I want to take this opportunity to thank Martin Tanner, who supervises the Interpreter Radio Show, for turning it into the smoothly running and varied operation that it is. And to thank all of our volunteer program hosts. They’ve been so reliable and so good. And we’ll be making some improvements over the next few months, too.
I’m also grateful to Jonn Claybaugh for his dependable production of regular study and teaching helps for Sunday school students and teachers. Here’s his latest:
And we owe Steve Whitlock a debt of gratitude for his work to recover what could be recovered from Hugh Nibley’s late-seventies Gospel Doctrine classes. Imagine how happy we would be if we had similar materials from such figures as Parley Pratt, Orson Pratt, B. H. Roberts, James E. Talmage, and John A Widtsoe!

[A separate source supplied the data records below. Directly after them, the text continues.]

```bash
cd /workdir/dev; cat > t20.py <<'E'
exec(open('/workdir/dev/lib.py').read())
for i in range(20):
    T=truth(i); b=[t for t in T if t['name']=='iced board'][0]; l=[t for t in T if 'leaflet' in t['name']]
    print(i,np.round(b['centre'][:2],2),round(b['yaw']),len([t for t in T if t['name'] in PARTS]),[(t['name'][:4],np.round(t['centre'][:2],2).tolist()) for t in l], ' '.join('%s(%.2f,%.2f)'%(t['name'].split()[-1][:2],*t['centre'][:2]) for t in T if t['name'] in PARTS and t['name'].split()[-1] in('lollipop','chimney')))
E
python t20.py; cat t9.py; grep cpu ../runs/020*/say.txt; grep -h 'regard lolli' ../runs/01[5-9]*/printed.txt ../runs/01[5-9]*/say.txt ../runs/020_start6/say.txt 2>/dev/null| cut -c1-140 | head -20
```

During 1978, 1979, and 1980, Hugh Nibley taught a Doctrine and Covenants Sunday School class. Cassette recordings were made of these classes and some have survived and were recently digitized by Steve Whitlock. Most of the tapes were in pretty bad condition. The original recordings usually don’t stop or start at the beginning of the class and there is some background noise. Volumes vary, probably depending upon where the recorder was placed in the room. Many are very low volume but in most cases it’s possible to understand the words. In a couple of cases the ends of one class were put on some space left over from a different class. There’s some mixup around D&C90-100 that couldn’t be figured out so those recordings are as they were on the tapes. Even with these flaws and missing classes, we believe these these will be interesting to listen to and valuable to your Come, Follow Me study program.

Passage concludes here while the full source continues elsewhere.